Alcoa Inc., the world's largest aluminum producer, announced a $4.2 billion unsolicited all-cash bid yesterday for the rival Reynolds Metals Co., a day after Reynolds spurned Alcoa's friendly half-cash, half-stock offer.

To turn up the pressure, Alcoa also said it would take its hostile bid directly to Reynolds' shareholders and ask them to remove the company's board, which opposed Alcoa's first overture.

Alcoa's move comes as consolidation sweeps the global aluminum industry. On Wednesday, a two-continent, three-company deal was announced when Alcan Aluminium of Canada, Pechiney SA of France and Alusuisse Lonza Group AG of Switzerland agreed to a $17.6 billion merger. That deal would still leave Alcoa, based in Pittsburgh, in the No. 1 position globally.

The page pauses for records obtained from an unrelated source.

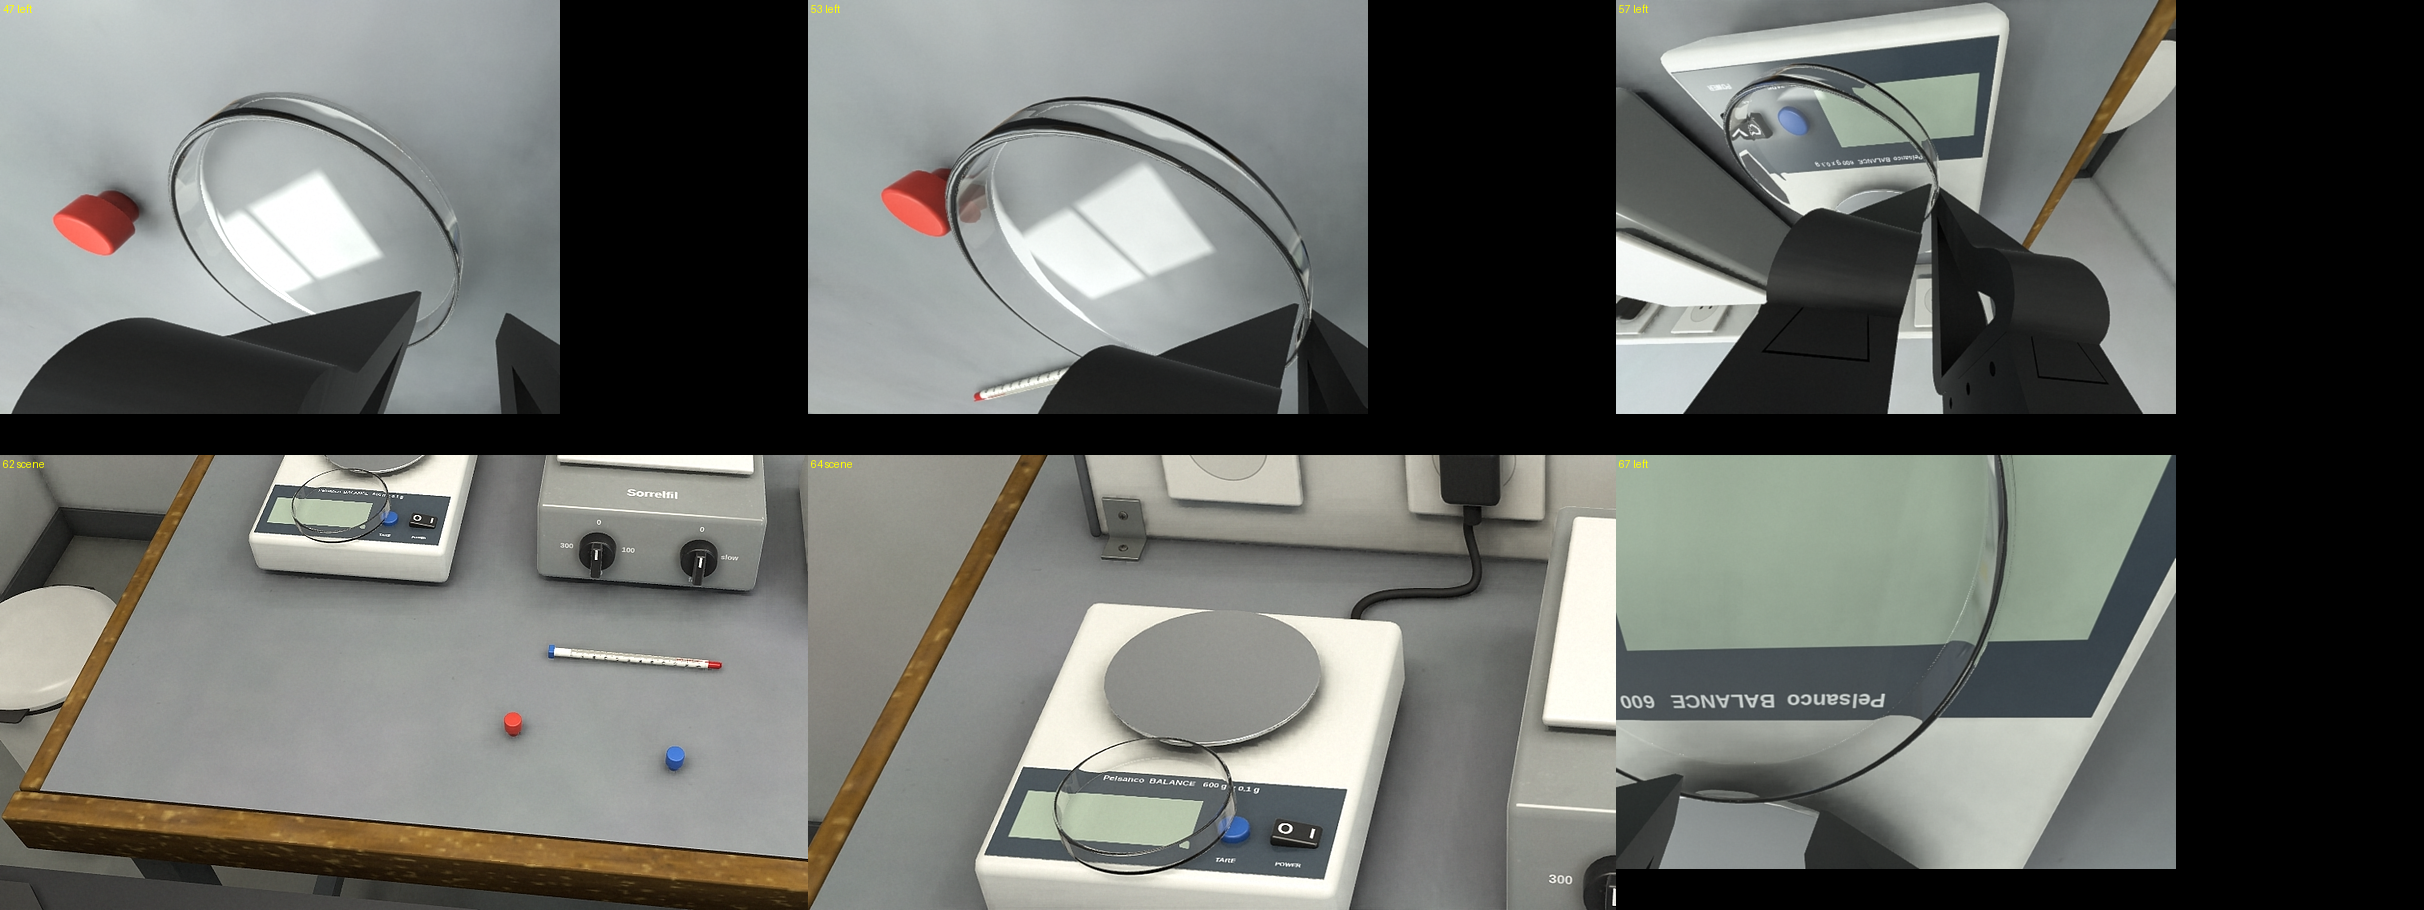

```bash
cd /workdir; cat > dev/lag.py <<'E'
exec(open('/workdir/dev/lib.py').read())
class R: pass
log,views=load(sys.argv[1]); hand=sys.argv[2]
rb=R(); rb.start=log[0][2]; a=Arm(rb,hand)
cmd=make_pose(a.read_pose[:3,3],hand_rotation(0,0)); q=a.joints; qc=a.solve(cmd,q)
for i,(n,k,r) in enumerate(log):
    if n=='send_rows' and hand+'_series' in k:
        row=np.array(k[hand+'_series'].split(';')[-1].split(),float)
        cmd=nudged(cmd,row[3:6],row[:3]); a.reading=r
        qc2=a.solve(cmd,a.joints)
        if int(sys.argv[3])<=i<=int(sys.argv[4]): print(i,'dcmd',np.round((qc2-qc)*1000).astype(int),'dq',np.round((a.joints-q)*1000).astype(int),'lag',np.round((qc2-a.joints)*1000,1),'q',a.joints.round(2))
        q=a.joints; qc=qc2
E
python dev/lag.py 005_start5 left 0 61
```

The three-way global deal, however, left Reynolds, based in Richmond, Va., without a merger partner, and Alcoa swiftly moved the same day with its $65-a-share half-cash, half-stock offer for Reynolds. Yesterday, after the Reynolds board rejected that offer Sunday, Alcoa turned it into an all-cash deal. With the assumption of debt, the offer totals $5.8 billion.

This global mating dance is being brought on by global overcapacity and aluminum prices that have hit five-year lows.

In an exchange of news releases yesterday, the two companies staked out their positions: Alcoa said it preferred to negotiate a "mutually agreeable merger," rather than a hostile one and said the proposed union would not run afoul of antitrust laws because an Alcoa-Reynolds merger was "complementary" and "not anti-competitive."

Reynolds said Alcoa's offer was "designed to serve Alcoa's own interest and not the interests of Reynolds Metals share-holders. Shareholders need take no action at this time."

But in a battle between the two companies, some analysts expect that Alcoa could well prevail, that the antitrust issues would be minimal and that the posturing taking place right now is simply a negotiating strategy designed to come to a price both sides can live with.

"Reynolds seems willing to be a bride and, as a matter of fact, for some time has been looking for a groom," said Manford Mallory, an analyst with Research Capital Corp., a brokerage firm in Toronto. "This is the proverbial courtship response that you would expect. If Reynolds said anything else, you'd be surprised. It's like the bride saying that the diamond is too small."

The current merger wave appears to have been started by Alcoa when it bought Alumax Inc., the nation's No. 2 producer, last year and then proceeded to snap up aluminum producers in Spain, Italy and Hungary.

These moves increased Alcoa's market share and cut its costs, all of which stepped up the competitive pressures on other global producers.

Kurt Billick, an analyst with Warburg Dillon Read, said the three-way international deal was the "orphaning of Reynolds," increasing the need for the company to find a merger partner.

Billick does not view the Reynolds statement as an outright rejection:

"It's posturing by both sides. I think what's going on behind the scenes is that they are trying to come to some agreement. Reynolds knows it has to sell and Alcoa has to buy."

Shares of Reynolds fell 43.75 cents yesterday, to $68.9375, while those of Alcoa rose 37.5 cents, to $66.875. Last year, Reynolds had $5.9 billion in sales, compared with $15.4 billion for Alcoa.

Adding additional intrigue is the hovering by McCook Metals, owned by the Michigan Avenue Partners investment firm in Chicago, which wrote to Reynolds on Thursday expressing interest in buying the company.

That offer, however, did not contain a price, except to say that McCook would pay more than Alcoa. There was no indication of the source of McCook's financing for the deal.

"The biggest risk in this deal is that Reynolds shareholders reject a $65 bid because they want a bigger number," said John Tumazos, an analyst with Sanford C. Bernstein & Co. "And Reynolds' board rejects $65 as inadequate, and then there might not be another date for Reynolds at the big dance."

For Alcoa, the bid for Reynolds is seen as a can't-lose proposition: If Alcoa prevails, it will get aluminum assets at a relatively modest price that analysts say Alcoa can exploit through its considerable financial muscle and proven cost-cutting skills. And if the company does not get Reynolds, it would remain dominant in the industry.